Son soru: İnsanlar sizin de bir parçası olduğunuz Bayrağımız Ölüm Demektir'i çok sevdi. Diziye gelen tepkiler hakkında ne düşünüyorsunuz? "Ama karakterleriniz ikinci sezon için geri gelemez" diyeceğim ama az önce konuştuklarımıza bakılırsa, bunu asla bilemezsiniz. Birçok yüzü olan bir adamsınız.

Aynen öyle. Üçüzleri olabilir, kim bilir?
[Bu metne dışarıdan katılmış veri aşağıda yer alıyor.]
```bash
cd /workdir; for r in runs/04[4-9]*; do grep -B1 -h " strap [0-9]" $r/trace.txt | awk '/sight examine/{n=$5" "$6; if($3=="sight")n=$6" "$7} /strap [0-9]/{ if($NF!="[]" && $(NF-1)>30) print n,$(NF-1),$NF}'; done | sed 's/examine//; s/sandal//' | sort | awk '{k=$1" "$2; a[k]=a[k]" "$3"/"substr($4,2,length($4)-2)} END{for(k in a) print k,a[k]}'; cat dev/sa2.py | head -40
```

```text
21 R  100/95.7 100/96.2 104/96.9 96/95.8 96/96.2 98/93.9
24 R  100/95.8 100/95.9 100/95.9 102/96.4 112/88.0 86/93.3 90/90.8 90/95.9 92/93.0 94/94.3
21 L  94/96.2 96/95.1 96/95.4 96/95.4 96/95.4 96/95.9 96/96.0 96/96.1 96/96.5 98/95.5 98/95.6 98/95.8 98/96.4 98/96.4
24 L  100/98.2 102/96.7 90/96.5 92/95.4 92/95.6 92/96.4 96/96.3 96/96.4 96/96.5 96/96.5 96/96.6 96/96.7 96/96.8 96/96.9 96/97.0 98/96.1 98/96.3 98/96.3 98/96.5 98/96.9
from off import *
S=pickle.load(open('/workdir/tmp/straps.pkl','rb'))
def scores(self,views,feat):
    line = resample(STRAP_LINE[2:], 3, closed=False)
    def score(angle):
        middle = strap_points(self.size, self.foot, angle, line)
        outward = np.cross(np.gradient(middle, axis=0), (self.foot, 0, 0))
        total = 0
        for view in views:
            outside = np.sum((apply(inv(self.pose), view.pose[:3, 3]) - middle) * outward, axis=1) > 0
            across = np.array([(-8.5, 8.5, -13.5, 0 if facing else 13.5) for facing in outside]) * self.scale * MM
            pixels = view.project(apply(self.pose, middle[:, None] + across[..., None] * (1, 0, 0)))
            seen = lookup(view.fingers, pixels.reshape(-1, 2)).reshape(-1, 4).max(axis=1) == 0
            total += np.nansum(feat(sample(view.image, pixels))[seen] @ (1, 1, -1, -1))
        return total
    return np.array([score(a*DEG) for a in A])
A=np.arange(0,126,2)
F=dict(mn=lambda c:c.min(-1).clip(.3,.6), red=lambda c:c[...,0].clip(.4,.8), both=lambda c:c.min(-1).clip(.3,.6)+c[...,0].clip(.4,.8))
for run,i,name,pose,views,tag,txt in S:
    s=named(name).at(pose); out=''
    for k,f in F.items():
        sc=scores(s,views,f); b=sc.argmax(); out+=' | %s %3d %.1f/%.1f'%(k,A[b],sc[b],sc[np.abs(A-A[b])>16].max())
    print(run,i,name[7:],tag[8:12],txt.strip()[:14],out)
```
Bunu yaparken harika zaman geçirdim. İnanılmaz derecede güçlü ve geniş bir oyuncu kadrosu vardı. Zaman içinde herkesin karakterini görmek çok ama çok eğlenceliydi çünkü bir girip bir çıktığınız rollerden birini yapıyordum. Haftada bir gün ya da iki gün orada burada çalışıyorsunuz ama diğer herkes sürekli çalışıyor gibi görünüyor, bu yüzden kendimi biraz suçlu hissediyordum. Ama onların karakterlerini nasıl anladıklarını ve çekim boyunca ekip içindeki dinamiğin nasıl geliştiğini gördüm. Bu yüzden harika olduğunu düşündüm.

Çok açık yürekli ve kapsayıcı. Özellikle [yaratıcı David Jenkins] için, ama aynı zamanda oyuncu kadrosunun geri kalanı için de gerçekten çok heyecanlandım, çünkü insanlar arasında ne kadar yankı uyandırmış görünüyor. Henüz Birleşik Krallık'ta gösterilmedi, o yüzden duyduklarımdan yola çıkarak konuşuyorum ama bu kadar beğenilmesi ve insanların kalbinde bir yer bulması beni çok heyecanlandırdı.